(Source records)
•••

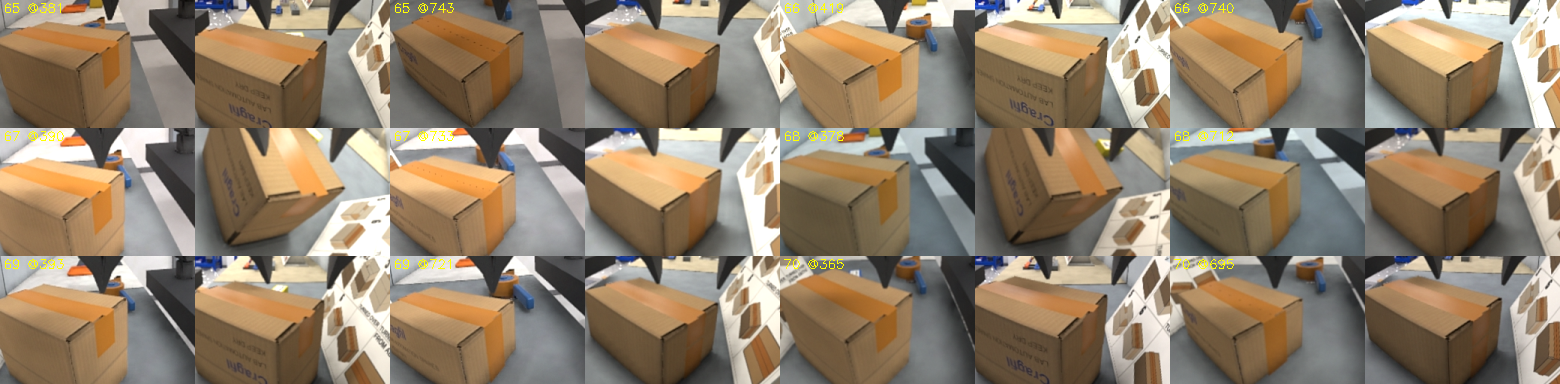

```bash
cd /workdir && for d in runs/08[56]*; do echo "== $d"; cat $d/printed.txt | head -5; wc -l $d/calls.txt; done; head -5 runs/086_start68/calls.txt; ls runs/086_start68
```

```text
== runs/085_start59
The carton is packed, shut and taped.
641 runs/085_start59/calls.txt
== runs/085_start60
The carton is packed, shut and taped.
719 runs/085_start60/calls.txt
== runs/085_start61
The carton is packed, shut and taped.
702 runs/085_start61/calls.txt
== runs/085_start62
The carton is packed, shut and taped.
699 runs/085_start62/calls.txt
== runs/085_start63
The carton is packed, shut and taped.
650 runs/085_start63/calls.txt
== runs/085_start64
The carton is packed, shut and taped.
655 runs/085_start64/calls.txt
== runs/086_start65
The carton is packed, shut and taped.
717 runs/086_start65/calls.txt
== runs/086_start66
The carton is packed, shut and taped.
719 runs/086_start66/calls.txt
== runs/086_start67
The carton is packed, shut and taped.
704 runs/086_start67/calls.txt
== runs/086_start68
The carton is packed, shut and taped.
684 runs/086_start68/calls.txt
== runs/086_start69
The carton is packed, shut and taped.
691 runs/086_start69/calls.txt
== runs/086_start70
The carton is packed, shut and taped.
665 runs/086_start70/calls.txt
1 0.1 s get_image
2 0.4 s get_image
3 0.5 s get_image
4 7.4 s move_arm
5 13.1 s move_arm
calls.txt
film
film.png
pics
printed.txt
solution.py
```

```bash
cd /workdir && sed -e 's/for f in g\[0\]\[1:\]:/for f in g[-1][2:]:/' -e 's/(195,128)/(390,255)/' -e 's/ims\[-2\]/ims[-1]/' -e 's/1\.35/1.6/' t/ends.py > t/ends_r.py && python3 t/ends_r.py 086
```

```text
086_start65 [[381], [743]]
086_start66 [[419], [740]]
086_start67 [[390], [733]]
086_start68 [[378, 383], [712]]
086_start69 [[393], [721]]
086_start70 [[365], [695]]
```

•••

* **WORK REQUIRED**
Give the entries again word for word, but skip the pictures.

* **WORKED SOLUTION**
```bash
cd /workdir && for d in runs/08[56]*; do echo "== $d"; cat $d/printed.txt | head -5; wc -l $d/calls.txt; done; head -5 runs/086_start68/calls.txt; ls runs/086_start68
```

```text
== runs/085_start59
The carton is packed, shut and taped.
641 runs/085_start59/calls.txt
== runs/085_start60
The carton is packed, shut and taped.
719 runs/085_start60/calls.txt
== runs/085_start61
The carton is packed, shut and taped.
702 runs/085_start61/calls.txt
== runs/085_start62
The carton is packed, shut and taped.
699 runs/085_start62/calls.txt
== runs/085_start63
The carton is packed, shut and taped.
650 runs/085_start63/calls.txt
== runs/085_start64
The carton is packed, shut and taped.
655 runs/085_start64/calls.txt
== runs/086_start65
The carton is packed, shut and taped.
717 runs/086_start65/calls.txt
== runs/086_start66
The carton is packed, shut and taped.
719 runs/086_start66/calls.txt
== runs/086_start67
The carton is packed, shut and taped.
704 runs/086_start67/calls.txt
== runs/086_start68
The carton is packed, shut and taped.
684 runs/086_start68/calls.txt
== runs/086_start69
The carton is packed, shut and taped.
691 runs/086_start69/calls.txt
== runs/086_start70
The carton is packed, shut and taped.
665 runs/086_start70/calls.txt
1 0.1 s get_image
2 0.4 s get_image
3 0.5 s get_image
4 7.4 s move_arm
5 13.1 s move_arm
calls.txt
film
film.png
pics
printed.txt
solution.py
```

```bash
cd /workdir && sed -e 's/for f in g\[0\]\[1:\]:/for f in g[-1][2:]:/' -e 's/(195,128)/(390,255)/' -e 's/ims\[-2\]/ims[-1]/' -e 's/1\.35/1.6/' t/ends.py > t/ends_r.py && python3 t/ends_r.py 086
```

```text
086_start65 [[381], [743]]
086_start66 [[419], [740]]
086_start67 [[390], [733]]
086_start68 [[378, 383], [712]]
086_start69 [[393], [721]]
086_start70 [[365], [695]]
```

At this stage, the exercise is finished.